Separate Audit and Enforcement Actions from Star Ratings
The purposes and reasons for audit and enforcement actions are to oversee operational issues, while the Star ratings program is designed to focus on quality of care and beneficiary experience. CMS uses audits to review and evaluate plan operations and the quality of data reported on beneficiary issues such as coverage determinations, appeals, and grievances. CMS determinations, including the severity of the violations and the potential scope and degree of impacts on beneficiaries, can involve matters of interpretation. Based on its qualitative audit findings, CMS has the authority to take action against plans for noncompliance. In some cases, a single alleged incident of noncompliance can generate an audit finding and sanction. In contrast, the Star Ratings program is designed to produce a more quantitative measure of plan quality, based primarily on a robust set of clinical quality and performance measures combining beneficiary health outcomes, the delivery of preventive and chronic health services, patient experience, and access to care.
Not only do the audits and the Star Ratings measure different things and serve different purposes, but they also may have different timelines.
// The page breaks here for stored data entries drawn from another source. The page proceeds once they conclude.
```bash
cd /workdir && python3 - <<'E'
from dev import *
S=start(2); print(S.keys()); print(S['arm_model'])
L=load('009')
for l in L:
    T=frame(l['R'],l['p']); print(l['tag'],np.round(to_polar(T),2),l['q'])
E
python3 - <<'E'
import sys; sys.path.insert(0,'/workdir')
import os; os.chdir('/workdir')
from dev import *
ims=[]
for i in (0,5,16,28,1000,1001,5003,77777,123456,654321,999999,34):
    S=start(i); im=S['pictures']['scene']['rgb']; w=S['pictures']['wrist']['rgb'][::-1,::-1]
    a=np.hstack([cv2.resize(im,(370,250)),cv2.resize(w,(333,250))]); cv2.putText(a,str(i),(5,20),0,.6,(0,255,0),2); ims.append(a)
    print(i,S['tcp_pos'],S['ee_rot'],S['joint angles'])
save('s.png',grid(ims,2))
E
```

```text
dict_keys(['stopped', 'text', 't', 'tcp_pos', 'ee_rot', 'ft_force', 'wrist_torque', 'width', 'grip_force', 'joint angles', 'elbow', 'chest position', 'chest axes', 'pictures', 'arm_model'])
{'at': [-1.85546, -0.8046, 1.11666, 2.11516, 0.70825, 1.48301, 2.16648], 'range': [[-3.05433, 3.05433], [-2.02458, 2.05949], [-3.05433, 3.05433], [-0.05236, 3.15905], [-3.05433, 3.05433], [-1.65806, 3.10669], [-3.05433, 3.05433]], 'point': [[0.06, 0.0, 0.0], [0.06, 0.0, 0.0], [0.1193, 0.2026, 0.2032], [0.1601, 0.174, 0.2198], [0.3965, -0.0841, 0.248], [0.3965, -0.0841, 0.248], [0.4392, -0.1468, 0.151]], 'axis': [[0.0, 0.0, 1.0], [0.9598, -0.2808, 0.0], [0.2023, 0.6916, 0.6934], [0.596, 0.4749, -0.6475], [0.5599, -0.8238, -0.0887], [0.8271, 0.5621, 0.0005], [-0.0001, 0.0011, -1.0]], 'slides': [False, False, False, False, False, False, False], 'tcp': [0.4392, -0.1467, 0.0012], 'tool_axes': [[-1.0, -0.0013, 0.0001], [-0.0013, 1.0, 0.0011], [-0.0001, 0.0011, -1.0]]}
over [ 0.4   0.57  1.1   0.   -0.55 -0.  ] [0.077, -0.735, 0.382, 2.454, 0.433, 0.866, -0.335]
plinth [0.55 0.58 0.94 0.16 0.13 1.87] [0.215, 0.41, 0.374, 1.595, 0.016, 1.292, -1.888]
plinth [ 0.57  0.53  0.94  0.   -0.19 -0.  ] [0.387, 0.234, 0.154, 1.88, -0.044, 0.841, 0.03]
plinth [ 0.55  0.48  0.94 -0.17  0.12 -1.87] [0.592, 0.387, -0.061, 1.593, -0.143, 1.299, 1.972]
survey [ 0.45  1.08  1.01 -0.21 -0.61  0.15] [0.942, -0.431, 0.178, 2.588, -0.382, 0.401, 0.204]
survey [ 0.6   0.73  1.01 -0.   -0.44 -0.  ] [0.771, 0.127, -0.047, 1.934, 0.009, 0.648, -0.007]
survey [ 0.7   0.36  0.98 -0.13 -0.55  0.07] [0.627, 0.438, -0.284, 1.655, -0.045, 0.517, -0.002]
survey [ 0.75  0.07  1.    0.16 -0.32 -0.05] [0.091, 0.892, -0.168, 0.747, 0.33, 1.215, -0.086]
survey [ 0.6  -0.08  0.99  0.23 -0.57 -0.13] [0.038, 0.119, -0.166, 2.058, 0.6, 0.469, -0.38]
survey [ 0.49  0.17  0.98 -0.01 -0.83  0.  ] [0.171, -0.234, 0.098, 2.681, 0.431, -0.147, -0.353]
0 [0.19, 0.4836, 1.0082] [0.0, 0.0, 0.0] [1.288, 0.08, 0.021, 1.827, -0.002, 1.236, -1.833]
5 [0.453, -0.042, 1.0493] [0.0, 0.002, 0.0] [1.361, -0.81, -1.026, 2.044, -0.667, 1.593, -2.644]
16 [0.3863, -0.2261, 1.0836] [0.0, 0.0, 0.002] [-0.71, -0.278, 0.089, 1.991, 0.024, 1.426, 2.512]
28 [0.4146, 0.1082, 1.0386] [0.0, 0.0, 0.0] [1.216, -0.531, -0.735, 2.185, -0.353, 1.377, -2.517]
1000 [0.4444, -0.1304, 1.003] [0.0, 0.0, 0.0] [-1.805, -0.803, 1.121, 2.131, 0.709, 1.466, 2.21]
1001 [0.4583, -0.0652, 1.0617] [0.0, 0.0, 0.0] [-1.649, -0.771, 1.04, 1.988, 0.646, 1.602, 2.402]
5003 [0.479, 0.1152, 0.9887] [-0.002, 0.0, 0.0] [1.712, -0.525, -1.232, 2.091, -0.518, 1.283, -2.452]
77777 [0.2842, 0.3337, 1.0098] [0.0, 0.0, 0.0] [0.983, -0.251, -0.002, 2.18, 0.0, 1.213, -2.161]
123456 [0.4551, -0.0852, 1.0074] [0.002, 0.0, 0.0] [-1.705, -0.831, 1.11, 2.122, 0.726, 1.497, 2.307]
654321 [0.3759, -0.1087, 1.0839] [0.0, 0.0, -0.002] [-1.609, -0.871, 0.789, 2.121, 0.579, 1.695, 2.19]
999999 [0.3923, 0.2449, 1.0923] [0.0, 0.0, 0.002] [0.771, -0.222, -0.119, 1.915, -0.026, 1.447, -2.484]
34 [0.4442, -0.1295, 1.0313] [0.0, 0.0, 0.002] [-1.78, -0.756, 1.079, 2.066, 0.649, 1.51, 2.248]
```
A reliance on data that has no bearing on current performance is at odds with CMS’s stated goal to provide information that is a true reflection of both plans’ performance and the current experience of their enrollees. Given these concerns, we urge CMS to take steps to ensure that the Star Ratings program and the audit program accurately reflect the issues each are independently intended to measure, and that any link between the two should not result in plans being assessed duplicative penalties. We strongly believe that plans should not be penalized multiple times and in different ways for the same performance issue. We urge CMS to eliminate these duplicative penalties for plans beginning with the 2018 payment year.
Conclusion
The Chamber urges CMS to issue a final Notice that will further stabilize the MA program and preserve the ability for employers to continue offering these highly valued options. This is of vital importance to the millions of Americans with Medicare Advantage plans that they value and to the many employers that sponsor EGWP plans for their retirees.